Rockhampton

I have to live in this ferile town because of my partner's job and at times that makes me angry! I am used to living in a large city (Sydney to be exact), not some backward cow-town. You can't get decent sushi here, all the shops are closed on Sundays (HELLO, it's not 1983 anymore, haven't they heard of Sunday trading?!) it's bloody hot all the time, and the people are hugely fat and ugly! My eyes are sore from having to look at so much ugliness and lack of style/fashion sense. Even the houses here are fecking ugly. The roads are pot-holed and the drivers are some of the worst I've seen. There are stupid statues of cows and bulls everywhere because it's the so-called beef capital of Australia. That's nothing to be proud of. I'm bored with this dumpy little place!


Perth Australia 2

Perth is the shittiest place in the world and I HATE living here! The papers are all going on about how its called "Dullsville" and apparently it was voted World's Most Boring City in like 2002 or something. WELL THEY'RE RIGHT! ITS SO BORING THERE IS NOTHING TO DO! I went to Melbourne recently and loved it, PERTH WHY CAN'T YOU BE A REAL FUCKING CITY LIKE MELBOURNE. The main attraction that the State Government spent A$1 million!!! on to promote tourism is A FUCKING BELLTOWER! A FUCKING BELLTOWER! They could have spent money on the failing health system or the education system which they FUCKED OVER, but no they spend the money on a FUCKING BELLTOWER. WHO THE FUCK WANTS TO GO TO A CITY TO SEE A BELLTOWER! Anyone who is reading this, NEVER EVER GO TO THE HOLE WE CALL PERTH.

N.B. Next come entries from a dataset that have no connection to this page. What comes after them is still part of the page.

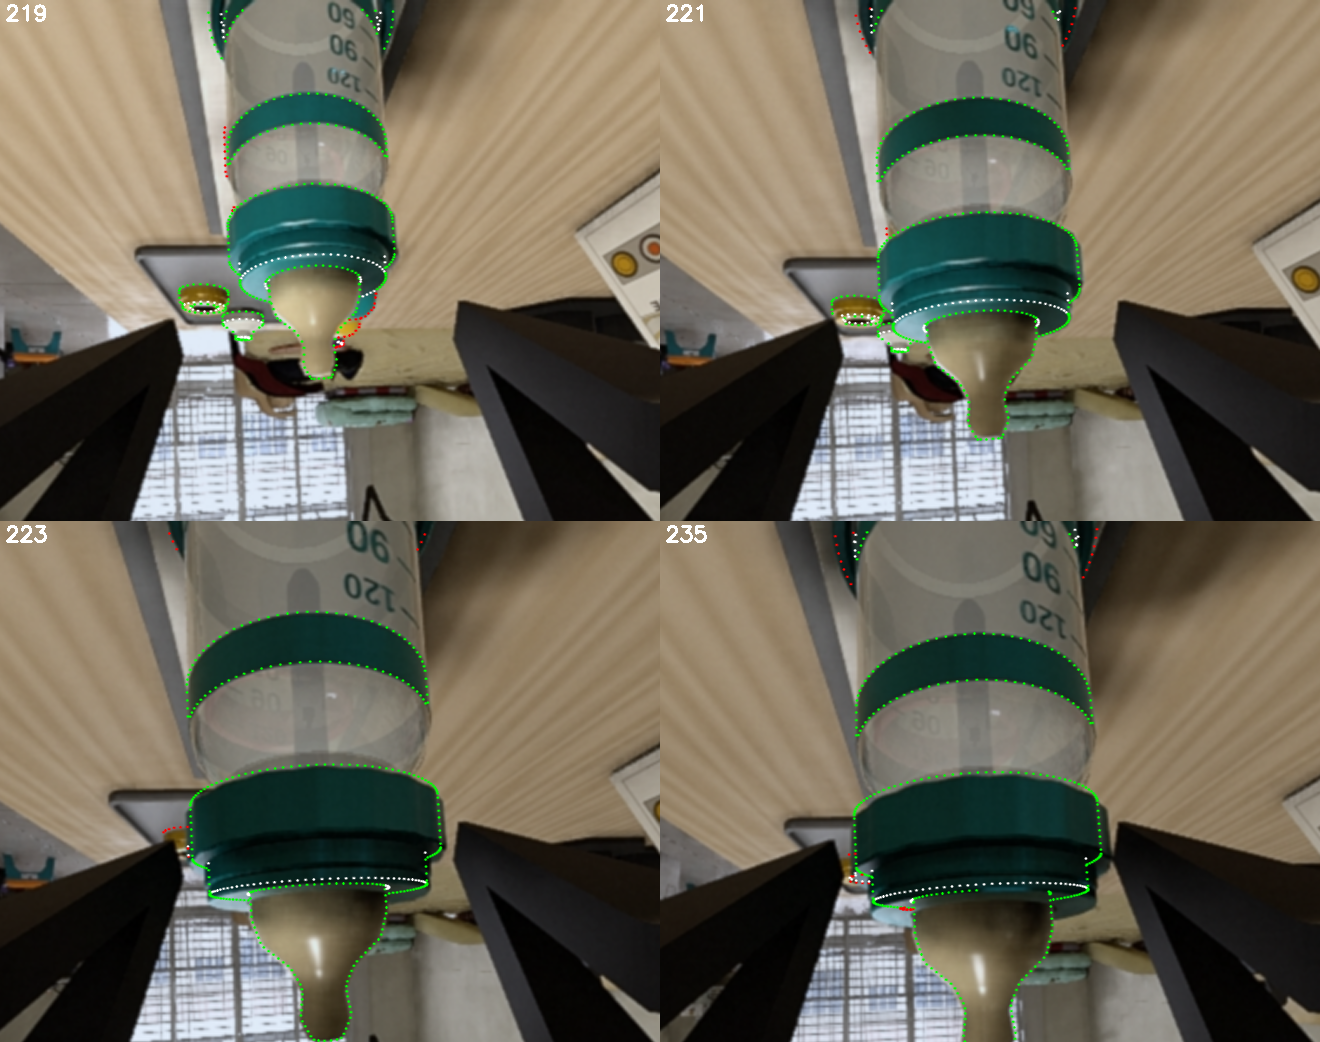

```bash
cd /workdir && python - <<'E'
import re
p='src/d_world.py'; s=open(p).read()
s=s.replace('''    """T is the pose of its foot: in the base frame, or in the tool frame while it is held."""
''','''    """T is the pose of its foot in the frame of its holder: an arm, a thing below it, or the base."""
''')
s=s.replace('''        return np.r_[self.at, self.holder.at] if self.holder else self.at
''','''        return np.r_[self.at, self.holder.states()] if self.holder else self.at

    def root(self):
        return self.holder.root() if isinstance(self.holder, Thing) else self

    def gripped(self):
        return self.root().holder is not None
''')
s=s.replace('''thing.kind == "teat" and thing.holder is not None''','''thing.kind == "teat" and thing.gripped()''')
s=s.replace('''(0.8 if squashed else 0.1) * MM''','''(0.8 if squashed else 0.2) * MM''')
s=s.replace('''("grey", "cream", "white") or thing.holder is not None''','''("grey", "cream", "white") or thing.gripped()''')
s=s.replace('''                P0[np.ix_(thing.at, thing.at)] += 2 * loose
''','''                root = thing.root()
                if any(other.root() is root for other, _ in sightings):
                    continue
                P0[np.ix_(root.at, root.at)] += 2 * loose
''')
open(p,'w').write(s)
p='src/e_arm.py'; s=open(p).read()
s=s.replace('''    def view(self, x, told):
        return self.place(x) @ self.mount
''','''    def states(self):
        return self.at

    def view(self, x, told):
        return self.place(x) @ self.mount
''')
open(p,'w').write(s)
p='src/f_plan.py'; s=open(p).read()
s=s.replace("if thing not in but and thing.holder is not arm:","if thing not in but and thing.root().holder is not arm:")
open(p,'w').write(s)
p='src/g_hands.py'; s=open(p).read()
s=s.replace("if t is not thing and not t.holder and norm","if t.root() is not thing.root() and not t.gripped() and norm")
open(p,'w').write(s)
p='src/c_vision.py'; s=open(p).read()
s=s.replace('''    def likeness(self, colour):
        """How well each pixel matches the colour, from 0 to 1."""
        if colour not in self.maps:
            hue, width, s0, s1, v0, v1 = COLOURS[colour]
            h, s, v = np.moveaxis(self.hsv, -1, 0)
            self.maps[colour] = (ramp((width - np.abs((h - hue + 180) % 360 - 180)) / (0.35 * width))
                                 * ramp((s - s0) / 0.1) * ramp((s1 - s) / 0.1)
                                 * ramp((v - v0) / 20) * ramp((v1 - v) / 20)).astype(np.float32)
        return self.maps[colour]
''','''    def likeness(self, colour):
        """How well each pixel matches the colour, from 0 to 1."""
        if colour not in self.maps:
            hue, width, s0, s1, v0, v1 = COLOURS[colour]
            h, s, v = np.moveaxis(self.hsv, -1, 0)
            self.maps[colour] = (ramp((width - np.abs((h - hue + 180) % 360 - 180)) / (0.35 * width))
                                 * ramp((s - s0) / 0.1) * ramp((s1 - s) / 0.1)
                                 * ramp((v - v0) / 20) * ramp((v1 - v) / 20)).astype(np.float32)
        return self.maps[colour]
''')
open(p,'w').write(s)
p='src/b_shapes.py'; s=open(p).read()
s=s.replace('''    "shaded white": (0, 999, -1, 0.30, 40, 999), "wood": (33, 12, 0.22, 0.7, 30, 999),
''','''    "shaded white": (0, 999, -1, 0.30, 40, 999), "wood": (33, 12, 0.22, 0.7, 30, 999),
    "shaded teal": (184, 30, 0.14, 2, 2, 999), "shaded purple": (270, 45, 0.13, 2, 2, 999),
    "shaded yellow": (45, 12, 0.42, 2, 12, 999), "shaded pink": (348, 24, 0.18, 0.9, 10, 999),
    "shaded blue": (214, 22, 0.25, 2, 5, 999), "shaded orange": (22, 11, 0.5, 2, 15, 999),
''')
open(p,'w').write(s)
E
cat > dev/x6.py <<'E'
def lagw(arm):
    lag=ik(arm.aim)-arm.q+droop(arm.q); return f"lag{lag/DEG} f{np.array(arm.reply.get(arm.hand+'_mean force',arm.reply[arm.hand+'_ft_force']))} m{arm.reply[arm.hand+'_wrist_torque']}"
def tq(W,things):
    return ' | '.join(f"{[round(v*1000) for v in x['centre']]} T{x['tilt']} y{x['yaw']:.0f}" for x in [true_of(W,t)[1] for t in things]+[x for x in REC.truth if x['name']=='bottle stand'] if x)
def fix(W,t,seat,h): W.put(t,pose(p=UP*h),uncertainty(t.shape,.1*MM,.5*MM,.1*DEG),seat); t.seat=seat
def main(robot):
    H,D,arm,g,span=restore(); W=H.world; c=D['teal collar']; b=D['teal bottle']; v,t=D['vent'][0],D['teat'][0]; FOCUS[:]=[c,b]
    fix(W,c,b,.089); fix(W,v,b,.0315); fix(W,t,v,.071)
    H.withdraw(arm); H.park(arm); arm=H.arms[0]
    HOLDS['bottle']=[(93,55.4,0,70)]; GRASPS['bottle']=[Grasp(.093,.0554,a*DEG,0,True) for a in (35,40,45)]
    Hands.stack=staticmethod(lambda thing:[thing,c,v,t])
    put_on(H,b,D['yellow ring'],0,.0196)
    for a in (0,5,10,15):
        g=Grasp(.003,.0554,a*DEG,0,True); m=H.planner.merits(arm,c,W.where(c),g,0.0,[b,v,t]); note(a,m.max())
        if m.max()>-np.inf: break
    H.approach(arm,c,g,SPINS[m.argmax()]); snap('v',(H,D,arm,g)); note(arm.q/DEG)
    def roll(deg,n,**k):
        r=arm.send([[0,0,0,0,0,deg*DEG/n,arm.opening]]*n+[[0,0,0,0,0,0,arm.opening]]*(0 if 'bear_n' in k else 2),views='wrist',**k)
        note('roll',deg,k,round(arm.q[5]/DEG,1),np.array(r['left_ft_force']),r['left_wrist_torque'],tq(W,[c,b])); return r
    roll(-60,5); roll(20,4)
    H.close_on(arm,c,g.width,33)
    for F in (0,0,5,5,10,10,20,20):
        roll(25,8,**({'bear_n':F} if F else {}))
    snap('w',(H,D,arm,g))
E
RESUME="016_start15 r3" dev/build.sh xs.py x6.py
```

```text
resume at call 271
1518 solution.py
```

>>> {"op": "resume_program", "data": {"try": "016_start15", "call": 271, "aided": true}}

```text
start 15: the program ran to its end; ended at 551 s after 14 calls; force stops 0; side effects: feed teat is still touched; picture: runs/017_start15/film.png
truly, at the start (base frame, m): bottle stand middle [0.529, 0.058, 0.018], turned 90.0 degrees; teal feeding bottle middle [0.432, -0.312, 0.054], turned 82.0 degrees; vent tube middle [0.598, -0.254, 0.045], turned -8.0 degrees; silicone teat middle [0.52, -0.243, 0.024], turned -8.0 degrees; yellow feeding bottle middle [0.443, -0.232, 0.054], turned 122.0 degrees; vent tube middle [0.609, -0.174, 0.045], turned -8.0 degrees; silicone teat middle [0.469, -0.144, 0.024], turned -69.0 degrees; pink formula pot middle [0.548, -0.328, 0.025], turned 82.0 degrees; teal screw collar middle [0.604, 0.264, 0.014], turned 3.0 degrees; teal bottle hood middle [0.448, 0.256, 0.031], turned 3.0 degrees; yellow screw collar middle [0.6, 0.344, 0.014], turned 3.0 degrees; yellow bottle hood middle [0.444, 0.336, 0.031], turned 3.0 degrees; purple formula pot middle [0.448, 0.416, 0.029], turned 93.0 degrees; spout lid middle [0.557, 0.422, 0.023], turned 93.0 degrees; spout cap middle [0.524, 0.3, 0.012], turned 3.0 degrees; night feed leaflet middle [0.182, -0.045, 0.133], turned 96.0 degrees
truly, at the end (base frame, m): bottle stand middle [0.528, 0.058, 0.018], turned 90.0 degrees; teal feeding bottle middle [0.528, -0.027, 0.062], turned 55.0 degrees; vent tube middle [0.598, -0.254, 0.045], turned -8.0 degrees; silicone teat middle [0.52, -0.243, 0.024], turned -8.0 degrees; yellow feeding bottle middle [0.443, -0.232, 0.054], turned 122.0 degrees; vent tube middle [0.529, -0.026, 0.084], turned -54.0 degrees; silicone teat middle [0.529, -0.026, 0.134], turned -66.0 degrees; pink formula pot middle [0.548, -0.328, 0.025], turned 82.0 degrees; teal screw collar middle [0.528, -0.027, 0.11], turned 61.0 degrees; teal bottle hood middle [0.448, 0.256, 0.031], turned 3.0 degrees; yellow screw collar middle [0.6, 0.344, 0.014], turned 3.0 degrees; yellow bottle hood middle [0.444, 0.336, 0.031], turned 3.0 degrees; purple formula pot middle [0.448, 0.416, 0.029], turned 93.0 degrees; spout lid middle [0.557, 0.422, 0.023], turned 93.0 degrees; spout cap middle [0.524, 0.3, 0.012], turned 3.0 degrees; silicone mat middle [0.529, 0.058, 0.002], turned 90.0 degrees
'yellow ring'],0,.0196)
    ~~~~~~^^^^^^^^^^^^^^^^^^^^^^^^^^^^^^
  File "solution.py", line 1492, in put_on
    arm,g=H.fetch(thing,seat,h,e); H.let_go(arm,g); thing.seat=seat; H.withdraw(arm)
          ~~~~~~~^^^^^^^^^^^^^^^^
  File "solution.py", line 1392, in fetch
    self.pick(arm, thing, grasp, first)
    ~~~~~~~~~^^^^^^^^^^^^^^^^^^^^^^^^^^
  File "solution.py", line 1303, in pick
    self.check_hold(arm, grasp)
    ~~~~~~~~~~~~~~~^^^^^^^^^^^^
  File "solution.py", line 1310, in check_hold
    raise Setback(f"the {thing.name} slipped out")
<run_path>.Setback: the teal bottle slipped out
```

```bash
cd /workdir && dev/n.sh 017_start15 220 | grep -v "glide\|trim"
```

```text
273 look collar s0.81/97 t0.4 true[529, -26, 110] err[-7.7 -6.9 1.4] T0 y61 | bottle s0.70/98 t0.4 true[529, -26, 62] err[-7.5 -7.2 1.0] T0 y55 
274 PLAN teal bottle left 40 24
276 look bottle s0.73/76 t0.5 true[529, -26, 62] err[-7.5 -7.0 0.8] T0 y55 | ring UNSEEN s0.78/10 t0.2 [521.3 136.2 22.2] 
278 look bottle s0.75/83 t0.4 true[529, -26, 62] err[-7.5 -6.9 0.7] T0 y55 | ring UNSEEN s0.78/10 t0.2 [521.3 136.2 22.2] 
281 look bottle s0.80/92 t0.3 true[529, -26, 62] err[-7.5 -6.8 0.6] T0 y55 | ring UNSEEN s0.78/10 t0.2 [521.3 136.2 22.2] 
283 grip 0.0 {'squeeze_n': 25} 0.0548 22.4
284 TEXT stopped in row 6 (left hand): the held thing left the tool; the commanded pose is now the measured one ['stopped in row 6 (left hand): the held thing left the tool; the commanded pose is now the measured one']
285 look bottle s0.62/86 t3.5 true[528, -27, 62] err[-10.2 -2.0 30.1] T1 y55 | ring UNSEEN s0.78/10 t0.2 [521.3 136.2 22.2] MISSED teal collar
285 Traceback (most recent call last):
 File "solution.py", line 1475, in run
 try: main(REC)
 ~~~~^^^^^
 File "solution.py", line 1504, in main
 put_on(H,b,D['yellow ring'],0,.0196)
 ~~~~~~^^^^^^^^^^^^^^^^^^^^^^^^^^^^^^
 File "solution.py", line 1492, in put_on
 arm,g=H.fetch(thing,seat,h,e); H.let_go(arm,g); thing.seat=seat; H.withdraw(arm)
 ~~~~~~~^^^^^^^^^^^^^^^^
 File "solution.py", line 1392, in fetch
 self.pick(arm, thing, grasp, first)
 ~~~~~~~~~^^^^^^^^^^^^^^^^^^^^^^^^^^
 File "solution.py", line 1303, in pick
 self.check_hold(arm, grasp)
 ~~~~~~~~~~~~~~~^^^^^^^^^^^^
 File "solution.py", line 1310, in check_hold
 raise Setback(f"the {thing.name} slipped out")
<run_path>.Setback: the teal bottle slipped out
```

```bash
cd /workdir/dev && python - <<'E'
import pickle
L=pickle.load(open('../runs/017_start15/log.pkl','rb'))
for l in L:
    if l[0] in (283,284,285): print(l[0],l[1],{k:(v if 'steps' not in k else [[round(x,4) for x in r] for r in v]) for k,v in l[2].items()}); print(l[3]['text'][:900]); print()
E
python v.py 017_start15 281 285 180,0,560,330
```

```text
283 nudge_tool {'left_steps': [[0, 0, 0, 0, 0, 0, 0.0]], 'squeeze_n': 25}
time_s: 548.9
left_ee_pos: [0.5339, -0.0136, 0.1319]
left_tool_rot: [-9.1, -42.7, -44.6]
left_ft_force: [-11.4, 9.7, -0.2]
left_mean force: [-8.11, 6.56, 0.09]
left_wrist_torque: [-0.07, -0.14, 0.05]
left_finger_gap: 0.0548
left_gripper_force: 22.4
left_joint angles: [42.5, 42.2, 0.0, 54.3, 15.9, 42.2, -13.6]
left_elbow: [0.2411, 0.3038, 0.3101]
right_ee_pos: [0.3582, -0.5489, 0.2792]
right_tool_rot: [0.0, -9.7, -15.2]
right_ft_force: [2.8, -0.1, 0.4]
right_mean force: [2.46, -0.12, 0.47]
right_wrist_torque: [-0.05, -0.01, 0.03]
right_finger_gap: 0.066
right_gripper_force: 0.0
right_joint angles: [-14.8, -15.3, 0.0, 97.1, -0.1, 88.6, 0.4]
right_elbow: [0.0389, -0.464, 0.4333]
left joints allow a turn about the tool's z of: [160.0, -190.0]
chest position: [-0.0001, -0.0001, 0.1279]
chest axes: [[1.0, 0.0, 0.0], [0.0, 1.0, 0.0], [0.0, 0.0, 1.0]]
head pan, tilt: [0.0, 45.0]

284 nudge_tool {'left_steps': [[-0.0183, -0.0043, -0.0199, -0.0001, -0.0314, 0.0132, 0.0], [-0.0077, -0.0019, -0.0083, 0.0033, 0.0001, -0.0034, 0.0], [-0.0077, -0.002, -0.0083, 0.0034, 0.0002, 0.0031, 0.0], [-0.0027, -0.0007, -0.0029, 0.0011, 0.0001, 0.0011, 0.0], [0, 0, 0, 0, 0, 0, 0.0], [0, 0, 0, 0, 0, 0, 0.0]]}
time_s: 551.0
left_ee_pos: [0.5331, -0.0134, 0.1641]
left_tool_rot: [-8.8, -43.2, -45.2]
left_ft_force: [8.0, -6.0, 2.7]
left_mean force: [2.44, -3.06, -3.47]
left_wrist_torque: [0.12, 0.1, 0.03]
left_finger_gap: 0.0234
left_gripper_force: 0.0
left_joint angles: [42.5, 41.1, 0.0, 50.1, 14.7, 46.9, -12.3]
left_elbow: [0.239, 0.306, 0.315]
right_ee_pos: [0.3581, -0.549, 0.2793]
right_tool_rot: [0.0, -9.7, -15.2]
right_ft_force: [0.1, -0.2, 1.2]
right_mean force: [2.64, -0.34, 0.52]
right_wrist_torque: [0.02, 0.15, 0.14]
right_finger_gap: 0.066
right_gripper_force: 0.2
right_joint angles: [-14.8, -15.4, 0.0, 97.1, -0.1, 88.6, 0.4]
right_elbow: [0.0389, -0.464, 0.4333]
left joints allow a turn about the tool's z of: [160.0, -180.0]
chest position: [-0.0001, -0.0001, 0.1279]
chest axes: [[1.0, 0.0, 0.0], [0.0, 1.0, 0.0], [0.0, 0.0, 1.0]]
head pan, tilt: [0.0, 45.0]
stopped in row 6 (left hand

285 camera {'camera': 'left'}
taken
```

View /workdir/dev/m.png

armpit little town (warrnambool, VIC) 3

okay people who have to live in a city as 'horrible' as perth (the person bitching about perth in the places: Australia forum), shut your f***ing faces, its not that bad!!! you think somewhere as modern and wealthy as Perth's bad, you should try living in warrnambool. warrnambool is a small redneck hick feral armpit shithole cesspit town on the south west coast of Victoria where in winter its so fucking cold coz of the bitch-from-hell-winds coming from Antarctica. its not even the cold i hate so much, its the fucking boringness of the weather! we get about four months straight of nothing but formless grey clouds that you can't even see that depress you and make the crap hole town look even worse. all the roads around here are shit, the highway to Melbourne is a death trap and the two daily trains out of here are these rusted old pieces of shit from the 60's that haven't aged well. nothings open on the weekends, and only until about 5 in the afternoon- hello retailers, HOW THE FUCK AM I SUPPOSED TO GO SHOPPING WHILE I'M WORKING/STUDYING??? wouldn't it make more sense to open your stores/shops on the weekends and later at night, when non-retail people aren't working/studying??? dumb fucks. you should see what the people look like here- once a woman turns 30 she becomes a fat frumpy hausfrau who seriously needs to use that exercise bike you got for your birthday two years ago never to be used. my school looks like a concentration camp (literally) and there are holes in the walls everywhere and half the kids are farming hicks who hate foreigners and gays... the whole town has this redneck little attitude of hatred, whenever there's a gay couple down the street (from Melbourne) they get laughed at/mocked/you know what other shit rednecks do... FUCK I FUCKING HATE THESE COUNTRY HICKS!!!!! WHY CAN'T THEY JUST DIE!! I DON'T GIVE A FUCKING SHIT WHO YOU'RE FUCKING, SO WHY HATE ME FOR FUCKING LIKING GUYS WHEN YOUR PROBABLY FUCKING SHEEP BACK ON YOUR FARM? DIE! okay i could keep going for a LONG time but i feel better now so i'm going to shut up. god this town's a dump... grrr...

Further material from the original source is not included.